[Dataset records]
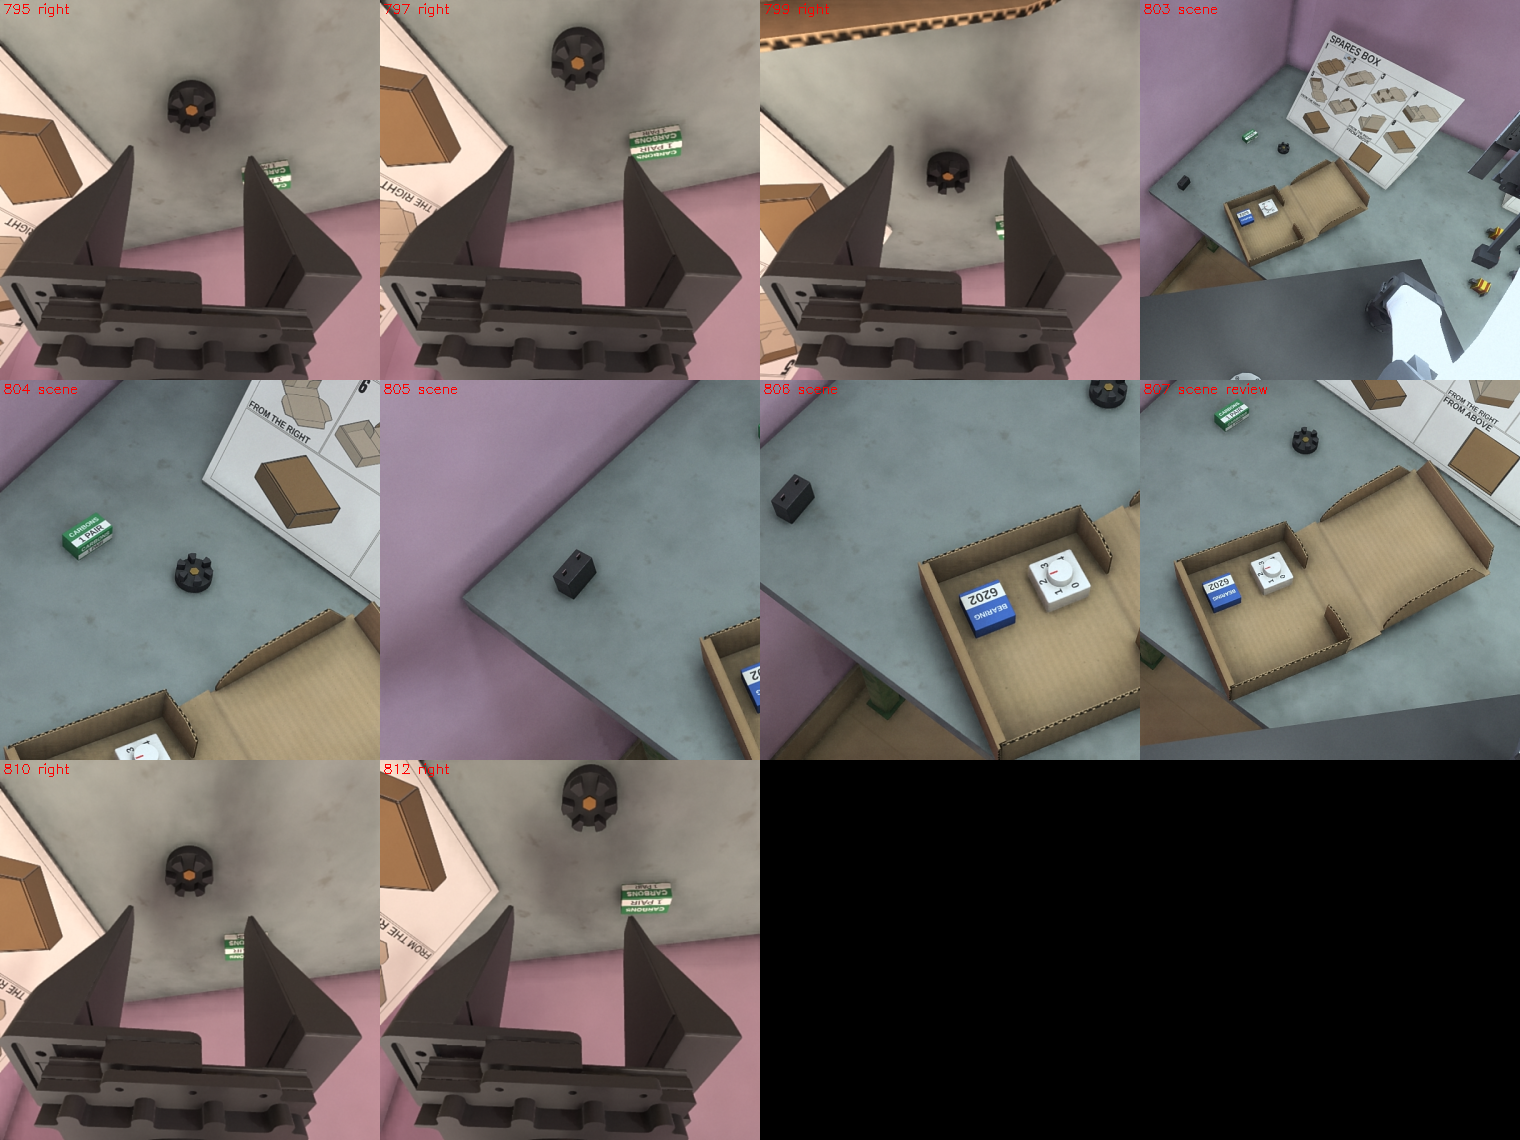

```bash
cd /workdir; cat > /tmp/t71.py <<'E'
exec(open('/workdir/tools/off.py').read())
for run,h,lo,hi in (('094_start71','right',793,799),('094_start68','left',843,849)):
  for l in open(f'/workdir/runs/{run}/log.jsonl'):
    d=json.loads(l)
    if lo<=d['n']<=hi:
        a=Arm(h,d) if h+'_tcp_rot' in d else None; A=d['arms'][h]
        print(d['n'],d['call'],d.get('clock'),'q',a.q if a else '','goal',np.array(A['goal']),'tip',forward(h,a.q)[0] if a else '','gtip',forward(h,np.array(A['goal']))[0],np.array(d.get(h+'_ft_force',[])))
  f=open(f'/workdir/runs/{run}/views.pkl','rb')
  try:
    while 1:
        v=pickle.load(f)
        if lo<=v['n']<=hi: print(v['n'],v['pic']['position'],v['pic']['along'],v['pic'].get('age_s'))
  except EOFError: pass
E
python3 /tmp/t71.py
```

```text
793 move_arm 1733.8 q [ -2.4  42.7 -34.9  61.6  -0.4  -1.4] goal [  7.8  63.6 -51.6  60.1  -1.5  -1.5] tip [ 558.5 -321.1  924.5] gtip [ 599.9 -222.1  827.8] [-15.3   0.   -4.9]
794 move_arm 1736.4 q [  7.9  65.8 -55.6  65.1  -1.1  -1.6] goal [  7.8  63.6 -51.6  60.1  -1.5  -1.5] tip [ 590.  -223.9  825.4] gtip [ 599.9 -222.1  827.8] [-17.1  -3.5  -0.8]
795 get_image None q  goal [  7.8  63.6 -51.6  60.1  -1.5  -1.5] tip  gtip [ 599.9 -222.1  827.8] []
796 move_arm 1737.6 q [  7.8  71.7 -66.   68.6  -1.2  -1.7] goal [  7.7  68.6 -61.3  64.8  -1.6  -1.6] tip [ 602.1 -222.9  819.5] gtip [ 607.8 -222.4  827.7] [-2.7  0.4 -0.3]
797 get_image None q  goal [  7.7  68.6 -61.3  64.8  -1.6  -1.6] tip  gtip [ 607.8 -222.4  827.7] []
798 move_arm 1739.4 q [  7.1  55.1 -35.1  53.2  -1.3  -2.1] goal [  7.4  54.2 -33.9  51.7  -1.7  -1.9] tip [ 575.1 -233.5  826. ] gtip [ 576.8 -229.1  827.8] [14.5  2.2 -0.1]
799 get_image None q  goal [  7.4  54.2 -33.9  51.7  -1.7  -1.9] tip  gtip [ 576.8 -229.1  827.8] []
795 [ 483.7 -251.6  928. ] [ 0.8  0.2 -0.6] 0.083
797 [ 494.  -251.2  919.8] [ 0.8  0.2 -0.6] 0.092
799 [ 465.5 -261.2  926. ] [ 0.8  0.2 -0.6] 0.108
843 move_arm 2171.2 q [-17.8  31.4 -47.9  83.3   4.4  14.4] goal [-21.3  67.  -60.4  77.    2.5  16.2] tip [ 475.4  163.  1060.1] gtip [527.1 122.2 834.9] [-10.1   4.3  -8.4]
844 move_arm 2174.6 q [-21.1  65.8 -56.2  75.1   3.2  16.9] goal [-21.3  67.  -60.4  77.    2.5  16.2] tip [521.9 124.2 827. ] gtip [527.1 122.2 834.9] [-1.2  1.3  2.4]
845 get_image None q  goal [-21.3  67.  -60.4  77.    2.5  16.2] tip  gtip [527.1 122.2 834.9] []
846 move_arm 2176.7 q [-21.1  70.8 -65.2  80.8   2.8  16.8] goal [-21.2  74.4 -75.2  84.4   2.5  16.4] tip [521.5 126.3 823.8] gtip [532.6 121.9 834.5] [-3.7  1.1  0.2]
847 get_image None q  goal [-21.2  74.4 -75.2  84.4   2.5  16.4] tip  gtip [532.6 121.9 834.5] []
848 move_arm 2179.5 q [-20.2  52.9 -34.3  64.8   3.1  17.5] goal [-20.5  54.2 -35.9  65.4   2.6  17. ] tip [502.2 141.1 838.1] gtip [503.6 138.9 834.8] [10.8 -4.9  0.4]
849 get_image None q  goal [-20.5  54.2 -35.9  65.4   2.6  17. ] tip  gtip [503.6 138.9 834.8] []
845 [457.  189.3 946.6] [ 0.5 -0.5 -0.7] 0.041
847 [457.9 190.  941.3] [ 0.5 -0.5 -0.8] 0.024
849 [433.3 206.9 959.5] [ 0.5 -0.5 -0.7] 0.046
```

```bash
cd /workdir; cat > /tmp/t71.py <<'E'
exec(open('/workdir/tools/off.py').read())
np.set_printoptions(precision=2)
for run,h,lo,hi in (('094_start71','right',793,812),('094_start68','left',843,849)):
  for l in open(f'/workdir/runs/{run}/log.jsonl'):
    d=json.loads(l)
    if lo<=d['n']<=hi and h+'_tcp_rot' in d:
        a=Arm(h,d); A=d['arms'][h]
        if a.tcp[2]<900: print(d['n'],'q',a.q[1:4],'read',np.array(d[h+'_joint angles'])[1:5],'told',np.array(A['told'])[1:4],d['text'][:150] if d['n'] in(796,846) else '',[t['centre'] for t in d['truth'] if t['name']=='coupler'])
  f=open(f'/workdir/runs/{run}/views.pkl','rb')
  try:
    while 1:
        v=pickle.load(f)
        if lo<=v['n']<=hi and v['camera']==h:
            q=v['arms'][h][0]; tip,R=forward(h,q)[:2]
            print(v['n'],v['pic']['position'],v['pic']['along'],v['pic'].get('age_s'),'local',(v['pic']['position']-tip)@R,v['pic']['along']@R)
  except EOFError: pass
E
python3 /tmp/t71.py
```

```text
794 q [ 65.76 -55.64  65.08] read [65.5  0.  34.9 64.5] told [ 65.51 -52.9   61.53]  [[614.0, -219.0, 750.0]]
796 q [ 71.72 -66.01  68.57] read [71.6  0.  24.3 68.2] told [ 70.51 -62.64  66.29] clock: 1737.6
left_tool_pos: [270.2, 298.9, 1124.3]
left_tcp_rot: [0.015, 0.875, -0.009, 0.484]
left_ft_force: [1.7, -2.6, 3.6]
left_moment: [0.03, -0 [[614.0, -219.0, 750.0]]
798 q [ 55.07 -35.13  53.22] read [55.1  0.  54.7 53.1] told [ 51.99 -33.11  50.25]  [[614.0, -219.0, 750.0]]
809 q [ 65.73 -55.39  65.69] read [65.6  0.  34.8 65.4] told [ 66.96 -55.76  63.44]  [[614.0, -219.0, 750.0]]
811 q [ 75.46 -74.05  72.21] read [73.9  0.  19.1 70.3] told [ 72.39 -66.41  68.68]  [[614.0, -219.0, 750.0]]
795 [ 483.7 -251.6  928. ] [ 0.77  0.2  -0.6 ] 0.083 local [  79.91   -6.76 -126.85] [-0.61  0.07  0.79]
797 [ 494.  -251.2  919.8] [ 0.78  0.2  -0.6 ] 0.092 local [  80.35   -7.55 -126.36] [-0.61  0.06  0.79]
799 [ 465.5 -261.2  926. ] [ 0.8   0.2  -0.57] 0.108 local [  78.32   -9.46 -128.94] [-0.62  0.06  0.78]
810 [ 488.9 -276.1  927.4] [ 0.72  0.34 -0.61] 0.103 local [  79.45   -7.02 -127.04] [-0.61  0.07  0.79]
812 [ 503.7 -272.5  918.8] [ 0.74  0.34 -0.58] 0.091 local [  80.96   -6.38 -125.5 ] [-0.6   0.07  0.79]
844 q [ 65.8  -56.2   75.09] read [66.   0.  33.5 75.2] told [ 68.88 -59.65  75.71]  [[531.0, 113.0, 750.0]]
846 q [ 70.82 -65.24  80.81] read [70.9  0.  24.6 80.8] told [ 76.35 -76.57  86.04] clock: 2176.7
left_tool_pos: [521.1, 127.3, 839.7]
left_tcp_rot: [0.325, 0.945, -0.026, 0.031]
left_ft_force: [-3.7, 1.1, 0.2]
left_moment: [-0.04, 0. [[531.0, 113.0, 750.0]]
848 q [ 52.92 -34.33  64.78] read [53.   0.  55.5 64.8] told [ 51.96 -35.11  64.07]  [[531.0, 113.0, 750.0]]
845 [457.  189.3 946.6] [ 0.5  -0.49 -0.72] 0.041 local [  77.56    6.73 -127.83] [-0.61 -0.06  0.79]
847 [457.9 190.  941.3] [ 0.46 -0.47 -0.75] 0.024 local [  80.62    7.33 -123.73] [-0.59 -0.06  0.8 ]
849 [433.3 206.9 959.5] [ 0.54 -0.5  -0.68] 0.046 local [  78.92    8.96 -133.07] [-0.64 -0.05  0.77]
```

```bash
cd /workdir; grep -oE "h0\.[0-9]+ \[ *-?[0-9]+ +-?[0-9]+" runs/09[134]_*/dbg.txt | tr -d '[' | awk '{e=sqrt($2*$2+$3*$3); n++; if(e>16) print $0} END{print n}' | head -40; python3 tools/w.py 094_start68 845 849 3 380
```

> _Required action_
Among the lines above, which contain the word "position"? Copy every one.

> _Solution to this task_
        if lo<=v['n']<=hi: print(v['n'],v['pic']['position'],v['pic']['along'],v['pic'].get('age_s'))
            print(v['n'],v['pic']['position'],v['pic']['along'],v['pic'].get('age_s'),'local',(v['pic']['position']-tip)@R,v['pic']['along']@R)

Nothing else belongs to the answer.